Saturday, June 7, 2008

Get by with a little help from my friends

I have a routine that I treasure. When I can carry out these activities, I can imagine that everything is right in the universe.

Starting on Sunday I run or walk, depending on how debilitated our bodies are at that that particular moment from injury, treatments or surgery, with my friend Peter. Following that I have coffee and rearrange the world, or at least what social life I have, with Alison. On Sunday afternoon you will find me with Susan and sometimes her son Nick in the off leash walking the four dogs. She has the three dogs.

Every morning Monday through Friday I walk for an hour with Gerry. Sometimes my wonder Yorkie joins us, but never if it is wet or chilly. She hides until I leave the house.

On Tuesdays, I have yoga with Jennie. One year we took Zen meditation from a monk in a small stinky apartment. We attended a session on grief through the Jungians. That was intense. People cried at every meeting. Some years we have attend alternative religious sessions when K. our yoga takes a break. This year we are taking belly dancing. No recital for me, I already warned her.

On Saturday mornings and sometimes Wednesday after work I run with Michael. Beautiful life I think.

And, about 11 or 12 years ago, Alison and I started a bridge group of eight women. So far only one woman has dropped out…well, she moved to British Columbia but she comes back annually so we play with nine women. Someone is always glad to sit out.

The Bridgettes, as I have lately decided to call us, meet through thick and thin at each other’s houses. We eat cheezies, bridge mix, drink, catch up, commiserate and oh, yeah, we do play a hand or two of bridge. When we started out, we had to break for summer and holidays with children but that is all history now.

We don’t have many hard and fast rules except one..no criticism of each other’s playing, despite how bone-headed the play might have been. Like trumping your partner’s ace. Once we had a woman who joined us for a bridge retreat who said to one of us, me in fact, “Why would you do something that stupid?” I said that she played bridge at a much higher level than I did. Maybe I might have trumped her ace. But, this woman was not welcome at further bridge games. That is the Bridgette basics.

We have seen each other through many life changes such as divorces, unexpected job loss, 9/11, parental deaths, strokes, and children’s marriages.

Menopause has meant that we continually lose track of who dealt, what’s trump and what was the bid….this conducted to the sound of fanning and jackets being cast off as we have hot flashes.

And we have our own unique medical cluster. We are about the same age, ethnic origin, education and socio-economic status and four out of nine of us have had breast cancer. WOW!

Beth was the first with breast cancer. She dove into the diagnosis and treatment with vigor and courage. It was surgery and then radiation. We beat our breasts to beat that cancer back from our Brigette. To symbolize how covered her with our love we made her quilt. The cancer came back in her bowels so she has been going through chemo to continue to beat that brute back for over year. She has such courage. So far so good, especially since she found a new love.

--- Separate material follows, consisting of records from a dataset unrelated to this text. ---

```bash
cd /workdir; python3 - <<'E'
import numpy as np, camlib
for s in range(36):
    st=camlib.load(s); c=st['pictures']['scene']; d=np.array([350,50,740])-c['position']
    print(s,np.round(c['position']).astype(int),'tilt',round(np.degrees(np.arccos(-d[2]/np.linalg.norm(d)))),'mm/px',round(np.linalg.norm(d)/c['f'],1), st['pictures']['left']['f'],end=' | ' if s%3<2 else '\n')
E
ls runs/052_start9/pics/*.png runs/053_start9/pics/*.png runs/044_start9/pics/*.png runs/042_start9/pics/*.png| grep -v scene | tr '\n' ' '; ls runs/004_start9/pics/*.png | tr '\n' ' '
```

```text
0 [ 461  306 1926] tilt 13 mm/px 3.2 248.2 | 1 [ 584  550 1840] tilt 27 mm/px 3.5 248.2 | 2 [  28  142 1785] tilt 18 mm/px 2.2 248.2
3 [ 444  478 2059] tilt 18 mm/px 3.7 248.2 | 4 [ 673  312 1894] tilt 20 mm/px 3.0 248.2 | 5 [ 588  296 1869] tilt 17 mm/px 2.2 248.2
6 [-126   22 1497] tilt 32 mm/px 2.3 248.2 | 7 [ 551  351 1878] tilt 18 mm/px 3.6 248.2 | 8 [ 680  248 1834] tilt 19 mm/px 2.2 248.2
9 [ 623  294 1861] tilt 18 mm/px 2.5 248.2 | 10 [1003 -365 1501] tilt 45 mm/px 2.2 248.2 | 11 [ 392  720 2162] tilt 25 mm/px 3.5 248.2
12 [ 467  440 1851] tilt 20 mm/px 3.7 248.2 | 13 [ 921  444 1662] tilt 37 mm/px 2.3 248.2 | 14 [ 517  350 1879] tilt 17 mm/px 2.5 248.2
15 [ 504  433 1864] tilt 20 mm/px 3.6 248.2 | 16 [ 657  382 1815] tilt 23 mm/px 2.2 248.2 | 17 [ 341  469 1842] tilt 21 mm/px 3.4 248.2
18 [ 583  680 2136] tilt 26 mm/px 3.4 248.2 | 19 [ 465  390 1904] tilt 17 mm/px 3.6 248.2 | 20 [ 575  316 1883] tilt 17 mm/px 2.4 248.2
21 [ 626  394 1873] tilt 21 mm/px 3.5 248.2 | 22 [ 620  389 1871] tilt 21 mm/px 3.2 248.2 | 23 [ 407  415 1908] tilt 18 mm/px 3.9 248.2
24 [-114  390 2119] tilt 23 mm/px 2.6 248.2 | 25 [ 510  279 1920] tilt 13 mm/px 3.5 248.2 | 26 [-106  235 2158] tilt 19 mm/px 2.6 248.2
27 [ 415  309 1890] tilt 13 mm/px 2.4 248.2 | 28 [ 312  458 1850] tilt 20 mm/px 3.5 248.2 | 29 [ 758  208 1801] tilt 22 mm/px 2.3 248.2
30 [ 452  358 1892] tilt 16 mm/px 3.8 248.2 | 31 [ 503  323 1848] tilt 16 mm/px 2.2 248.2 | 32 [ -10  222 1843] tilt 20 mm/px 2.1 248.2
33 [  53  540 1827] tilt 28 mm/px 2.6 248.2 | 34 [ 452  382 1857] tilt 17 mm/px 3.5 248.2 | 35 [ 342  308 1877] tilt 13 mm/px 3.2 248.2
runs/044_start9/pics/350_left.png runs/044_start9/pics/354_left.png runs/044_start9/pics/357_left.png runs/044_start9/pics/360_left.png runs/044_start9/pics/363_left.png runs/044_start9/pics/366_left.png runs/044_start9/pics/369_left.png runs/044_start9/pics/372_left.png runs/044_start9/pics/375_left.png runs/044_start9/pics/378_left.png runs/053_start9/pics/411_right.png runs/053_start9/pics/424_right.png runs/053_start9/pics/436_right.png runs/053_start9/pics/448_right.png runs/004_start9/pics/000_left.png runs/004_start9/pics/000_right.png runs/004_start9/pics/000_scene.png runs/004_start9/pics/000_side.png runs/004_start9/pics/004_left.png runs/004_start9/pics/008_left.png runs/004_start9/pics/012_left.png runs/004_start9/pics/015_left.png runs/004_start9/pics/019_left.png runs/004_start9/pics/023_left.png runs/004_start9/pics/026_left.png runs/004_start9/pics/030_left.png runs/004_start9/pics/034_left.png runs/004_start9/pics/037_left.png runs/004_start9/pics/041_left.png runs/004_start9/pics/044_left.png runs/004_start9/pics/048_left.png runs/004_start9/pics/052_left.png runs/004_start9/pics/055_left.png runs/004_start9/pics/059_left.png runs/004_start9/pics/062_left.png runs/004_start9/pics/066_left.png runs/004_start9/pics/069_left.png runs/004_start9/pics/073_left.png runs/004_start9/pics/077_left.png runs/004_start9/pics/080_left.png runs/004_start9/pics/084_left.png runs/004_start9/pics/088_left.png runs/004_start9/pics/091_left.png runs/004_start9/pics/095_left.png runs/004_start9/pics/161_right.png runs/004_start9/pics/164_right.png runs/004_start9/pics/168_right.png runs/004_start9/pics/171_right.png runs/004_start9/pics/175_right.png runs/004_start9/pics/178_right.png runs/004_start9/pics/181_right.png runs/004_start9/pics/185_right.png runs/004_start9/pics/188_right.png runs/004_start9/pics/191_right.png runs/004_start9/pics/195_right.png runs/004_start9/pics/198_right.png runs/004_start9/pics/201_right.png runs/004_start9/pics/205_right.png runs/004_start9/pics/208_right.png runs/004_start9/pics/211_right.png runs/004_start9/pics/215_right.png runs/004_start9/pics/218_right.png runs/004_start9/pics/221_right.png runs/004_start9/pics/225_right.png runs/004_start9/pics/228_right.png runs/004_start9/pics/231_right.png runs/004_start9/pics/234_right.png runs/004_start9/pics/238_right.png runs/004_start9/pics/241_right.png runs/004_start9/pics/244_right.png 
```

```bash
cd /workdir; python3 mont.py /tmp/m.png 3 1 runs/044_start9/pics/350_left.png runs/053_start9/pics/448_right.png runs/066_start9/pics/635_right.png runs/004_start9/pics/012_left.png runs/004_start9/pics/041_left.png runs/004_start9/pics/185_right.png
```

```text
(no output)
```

Berni was next. She faced surgery, then surgery again, followed by radiation with courage and dignity. Again we rallied the troops. We delivered so much food to her house that the message got passed for us to hold back on the food. Berni and her husband could not being to eat all the food that showed up.

As Berni’s husband worked in construction we set up a schedule to drive her to radiation which was once a day for four weeks. I coordinated the schedule. There were some dicey moments setting this up because there were people who wanted to do more than their share, leaving others with no chance to Drive Ms. Berni. I had to be firm with these overachievers. They were not allowed to hog one whole week.

We wanted to remain along side of Berni as she moved through this experience. And we did this thanks to the talented seamstress in our midst who made her a blue jacket with our names written on the red lining. She can feel our support when she wears this garment.

Bobbi broke the news to us at bridge that she has been diagnosed with breast cancer. We were all prepared to jump into breast cancer support mode when she gently told us that it was not her way to make a big fuss. She wanted to get her surgery and whatever treatment was needed and just put it behind her. A large portion of her breast right up to her breast plate and twelve lymph nodes were removed. Even though she didn’t want anything we could not accept this. S we gave her a sophisticated pink scarf, soft and beautiful to wrap her in our loving thoughts.

The last to date is me. My friends came to chemo with me, sent me cards, called me, emailed me. I felt so loved and supported. And, they came up with the most perfect show of their strength and love for me. It is a string of worry beads made up of quite large and wonderfully coloured stones and stored in a marvellous handmade bag. I brought it with me to the Cancer Institute whenever I went. Just touching the beads gives me a thrill of pleasure and comfort.

So the Bridgettes provide me with an enduring sense of womanly community. Whenever we meet one of the women will stare hard at me. I wait for the verdict. "Your new white head of hair looks good and so do you." I breathe a sigh of relief. I am safe for a while.